EMMA Tells Us What We’re Reading


Last week saw the launch of EMMA (Enhanced Media Metrics Australia) into the Australian marketplace. Developed by Ipsos MediaCT, a global audience measurement company, for The Readership Works, EMMA runs a survey of 54,000 a people, across every day of the week, and allows for a greater breakdown of readership, such as sections of newspapers as opposed to the overall publication.

Of course the biggest roadblock for EMMA is the incumbent measurement system in place with Roy Morgan.

From the first round of data released by EMMA, big differences have emerged in readership data than those released by Roy Morgan. For example, EMMA data suggests Roy Morgan figures have been seriously under-valuing the readership of most Australian newspapers, with some 1.17 million people reading The Daily Telegraph compared to 759,000 via Roy Morgan.
The flipside of that, of course, is that EMMA is over-valuing compared to Roy Morgan, but it’s impossible to tell which is more accurate. Publishing industry associations have come out in support of EMMA, which is unsurprising given it was an industry-backed endeavour (and is giving higher numbers).

Some more EMMA figures released for newspapers –

  • Sydney Morning Herald: 45% higher than Roy Morgan (814,000 vs. 562,000)
  • The Australian: 47% higher than Roy Morgan (540,000 vs. 367,000)
  • Australian Financial Review: 32% higher than Roy Morgan (312,000 vs. 236,000)


Magazines have also garnered a boost from EMMA, with The Australian Women’s Weekly going from 1.6m to 2.3m.

While these figures reflect fantastically for Print media in Australia, many media companies are still testing the system.

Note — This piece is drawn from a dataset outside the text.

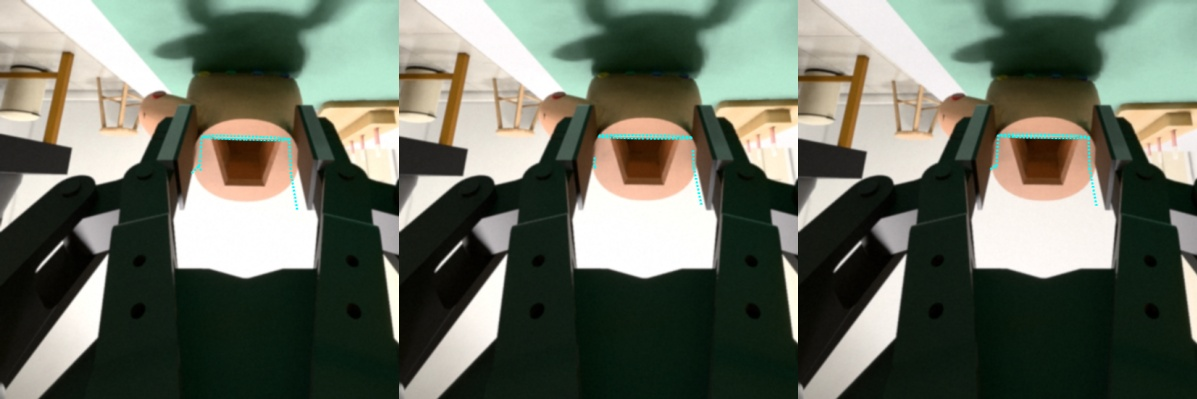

What it means for us: Aegis Media’s current stance is that Roy Morgan is still the system to be relied upon until the new data has been tried and tested as a more correct reporting matrix. That being said, it will be interesting to watch the quarterly reports (and soon monthly reports) unfold from EMMA, and to chart the differences in audience between publications. It could be in the future we settle on a middle ground between the two measurement systems, as Roy Morgan has just come to market with a new crop of changes to Asteroid, including a greater granularity of data and the ability to create multi-year trends. Keep your eyes open for new information over the next few months.

Top 20 Programmes Trend


Based on Sydney Metro market




*Note - Coles have kept a steady percentage in the Top 20 each week, buying into key programmes week in and week out, while Woolworths has changed their TV strategy to be heavier later in the week, where there are less programmes that appear in the Top 20 (Top 20 Programmes generally air Sunday-Wednesday, with the exception of strip programming). This is slowly starting to change, with the final week showing an uplift from Woolworths.

TV Network Share



Network Share as at 25th of August







From the beginning of 2013 to now, Seven is leading against Total People, while they are on par with Nine as dual leaders for Grocery Buyers w/ Children.